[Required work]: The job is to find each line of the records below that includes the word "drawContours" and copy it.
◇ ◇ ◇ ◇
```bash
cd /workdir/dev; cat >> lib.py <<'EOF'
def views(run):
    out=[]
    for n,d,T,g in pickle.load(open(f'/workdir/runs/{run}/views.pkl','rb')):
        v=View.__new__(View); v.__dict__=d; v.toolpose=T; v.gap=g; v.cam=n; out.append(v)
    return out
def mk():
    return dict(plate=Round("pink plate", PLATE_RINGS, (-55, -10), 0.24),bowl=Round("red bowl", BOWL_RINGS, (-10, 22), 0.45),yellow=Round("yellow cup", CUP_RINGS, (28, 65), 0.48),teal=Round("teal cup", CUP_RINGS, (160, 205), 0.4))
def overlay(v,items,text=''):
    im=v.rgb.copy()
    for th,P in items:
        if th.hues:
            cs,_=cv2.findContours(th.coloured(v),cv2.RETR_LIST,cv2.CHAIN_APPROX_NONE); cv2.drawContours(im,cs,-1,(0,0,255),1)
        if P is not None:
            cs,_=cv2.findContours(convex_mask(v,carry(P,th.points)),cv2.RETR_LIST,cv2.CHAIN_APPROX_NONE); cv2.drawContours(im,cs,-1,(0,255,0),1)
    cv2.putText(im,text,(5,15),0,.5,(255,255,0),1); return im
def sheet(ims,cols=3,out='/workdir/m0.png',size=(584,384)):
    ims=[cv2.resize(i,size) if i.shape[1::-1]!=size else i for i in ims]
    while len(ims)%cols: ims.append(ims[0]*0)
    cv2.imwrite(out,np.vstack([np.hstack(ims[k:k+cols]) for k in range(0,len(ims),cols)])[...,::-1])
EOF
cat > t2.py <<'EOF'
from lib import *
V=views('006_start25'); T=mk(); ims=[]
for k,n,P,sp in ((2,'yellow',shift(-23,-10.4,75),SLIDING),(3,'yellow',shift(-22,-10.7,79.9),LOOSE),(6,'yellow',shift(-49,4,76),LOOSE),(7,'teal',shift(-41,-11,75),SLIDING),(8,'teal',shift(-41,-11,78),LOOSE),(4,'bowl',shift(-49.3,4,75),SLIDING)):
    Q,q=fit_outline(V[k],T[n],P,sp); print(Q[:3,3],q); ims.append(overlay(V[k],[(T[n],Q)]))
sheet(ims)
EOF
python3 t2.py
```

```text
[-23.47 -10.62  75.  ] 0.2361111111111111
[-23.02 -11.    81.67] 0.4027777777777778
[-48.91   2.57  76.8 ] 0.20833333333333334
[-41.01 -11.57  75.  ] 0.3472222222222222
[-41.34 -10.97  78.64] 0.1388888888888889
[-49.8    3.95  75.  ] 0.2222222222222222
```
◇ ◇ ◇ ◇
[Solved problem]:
            cs,_=cv2.findContours(th.coloured(v),cv2.RETR_LIST,cv2.CHAIN_APPROX_NONE); cv2.drawContours(im,cs,-1,(0,0,255),1)
            cs,_=cv2.findContours(convex_mask(v,carry(P,th.points)),cv2.RETR_LIST,cv2.CHAIN_APPROX_NONE); cv2.drawContours(im,cs,-1,(0,255,0),1)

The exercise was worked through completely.